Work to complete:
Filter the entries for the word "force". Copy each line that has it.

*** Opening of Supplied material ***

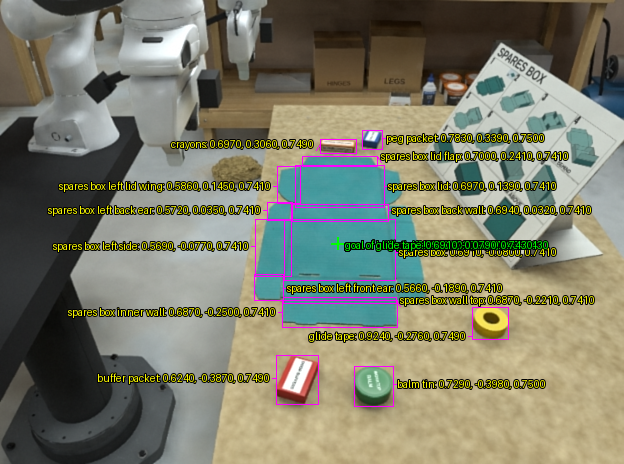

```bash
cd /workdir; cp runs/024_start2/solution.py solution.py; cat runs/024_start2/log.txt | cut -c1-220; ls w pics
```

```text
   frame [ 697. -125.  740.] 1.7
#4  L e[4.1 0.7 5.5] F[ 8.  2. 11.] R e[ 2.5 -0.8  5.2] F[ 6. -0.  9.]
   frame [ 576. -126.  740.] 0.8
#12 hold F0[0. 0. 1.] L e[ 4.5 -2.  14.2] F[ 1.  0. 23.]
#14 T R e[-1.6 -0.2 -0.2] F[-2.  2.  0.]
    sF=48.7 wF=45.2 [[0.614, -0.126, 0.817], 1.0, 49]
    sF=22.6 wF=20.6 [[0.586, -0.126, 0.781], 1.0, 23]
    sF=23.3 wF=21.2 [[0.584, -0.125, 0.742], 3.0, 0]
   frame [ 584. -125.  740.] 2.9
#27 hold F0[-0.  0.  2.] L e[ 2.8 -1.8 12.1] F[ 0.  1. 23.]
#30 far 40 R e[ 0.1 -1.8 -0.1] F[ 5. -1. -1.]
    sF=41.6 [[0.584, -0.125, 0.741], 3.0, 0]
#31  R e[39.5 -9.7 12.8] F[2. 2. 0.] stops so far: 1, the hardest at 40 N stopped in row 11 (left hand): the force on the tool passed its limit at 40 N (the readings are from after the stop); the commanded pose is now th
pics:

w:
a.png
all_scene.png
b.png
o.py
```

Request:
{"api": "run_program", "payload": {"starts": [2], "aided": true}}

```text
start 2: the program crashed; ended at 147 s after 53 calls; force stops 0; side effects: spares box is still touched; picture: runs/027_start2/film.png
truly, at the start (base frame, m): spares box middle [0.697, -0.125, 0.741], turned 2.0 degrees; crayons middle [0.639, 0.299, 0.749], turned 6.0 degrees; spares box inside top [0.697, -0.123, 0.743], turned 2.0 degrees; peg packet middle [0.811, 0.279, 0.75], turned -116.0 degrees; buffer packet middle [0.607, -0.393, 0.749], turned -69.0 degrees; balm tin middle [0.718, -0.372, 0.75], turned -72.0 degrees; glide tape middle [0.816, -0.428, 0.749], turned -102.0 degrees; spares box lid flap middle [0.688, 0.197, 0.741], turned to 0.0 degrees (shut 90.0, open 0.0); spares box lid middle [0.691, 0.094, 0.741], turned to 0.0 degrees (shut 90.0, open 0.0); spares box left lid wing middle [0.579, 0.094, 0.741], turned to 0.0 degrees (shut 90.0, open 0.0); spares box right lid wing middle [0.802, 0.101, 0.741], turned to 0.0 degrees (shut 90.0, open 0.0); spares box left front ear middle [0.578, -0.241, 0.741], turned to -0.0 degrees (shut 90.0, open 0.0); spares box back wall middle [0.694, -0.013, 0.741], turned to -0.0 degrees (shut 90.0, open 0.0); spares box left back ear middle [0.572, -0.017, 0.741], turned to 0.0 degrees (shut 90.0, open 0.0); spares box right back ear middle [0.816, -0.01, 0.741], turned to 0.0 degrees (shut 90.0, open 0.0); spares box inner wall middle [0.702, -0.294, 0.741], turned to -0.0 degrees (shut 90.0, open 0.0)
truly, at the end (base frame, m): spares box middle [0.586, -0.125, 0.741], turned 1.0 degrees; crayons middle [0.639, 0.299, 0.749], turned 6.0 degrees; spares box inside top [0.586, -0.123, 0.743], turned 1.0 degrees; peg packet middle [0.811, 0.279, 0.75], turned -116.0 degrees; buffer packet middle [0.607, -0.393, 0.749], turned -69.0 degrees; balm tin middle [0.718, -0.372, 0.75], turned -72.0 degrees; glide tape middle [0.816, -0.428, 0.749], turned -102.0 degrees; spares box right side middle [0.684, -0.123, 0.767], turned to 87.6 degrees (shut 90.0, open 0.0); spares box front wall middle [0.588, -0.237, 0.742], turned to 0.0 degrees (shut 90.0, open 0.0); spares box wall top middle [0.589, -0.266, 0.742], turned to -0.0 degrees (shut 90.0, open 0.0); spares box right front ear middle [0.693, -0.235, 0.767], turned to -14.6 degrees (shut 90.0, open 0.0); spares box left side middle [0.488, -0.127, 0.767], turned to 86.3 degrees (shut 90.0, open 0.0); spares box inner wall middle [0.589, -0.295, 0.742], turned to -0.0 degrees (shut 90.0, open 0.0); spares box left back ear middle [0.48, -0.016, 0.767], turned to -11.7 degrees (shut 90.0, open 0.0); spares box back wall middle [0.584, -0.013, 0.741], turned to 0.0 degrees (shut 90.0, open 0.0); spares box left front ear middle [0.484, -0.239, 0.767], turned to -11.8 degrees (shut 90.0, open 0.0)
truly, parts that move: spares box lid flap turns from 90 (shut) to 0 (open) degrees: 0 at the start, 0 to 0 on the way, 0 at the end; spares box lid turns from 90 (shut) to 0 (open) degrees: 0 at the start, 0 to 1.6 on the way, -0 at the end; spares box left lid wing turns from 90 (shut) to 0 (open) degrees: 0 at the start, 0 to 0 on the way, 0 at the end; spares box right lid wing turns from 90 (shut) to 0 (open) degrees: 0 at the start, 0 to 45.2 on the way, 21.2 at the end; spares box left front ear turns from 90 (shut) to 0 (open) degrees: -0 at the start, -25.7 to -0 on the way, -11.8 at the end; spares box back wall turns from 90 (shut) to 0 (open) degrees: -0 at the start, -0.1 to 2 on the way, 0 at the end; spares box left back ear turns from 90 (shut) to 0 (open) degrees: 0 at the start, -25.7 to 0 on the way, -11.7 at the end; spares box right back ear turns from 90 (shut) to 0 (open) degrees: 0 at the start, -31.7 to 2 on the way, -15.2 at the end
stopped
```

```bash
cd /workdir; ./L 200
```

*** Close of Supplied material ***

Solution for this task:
#31  R e[39.5 -9.7 12.8] F[2. 2. 0.] stops so far: 1, the hardest at 40 N stopped in row 11 (left hand): the force on the tool passed its limit at 40 N (the readings are from after the stop); the commanded pose is now th
start 2: the program crashed; ended at 147 s after 53 calls; force stops 0; side effects: spares box is still touched; picture: runs/027_start2/film.png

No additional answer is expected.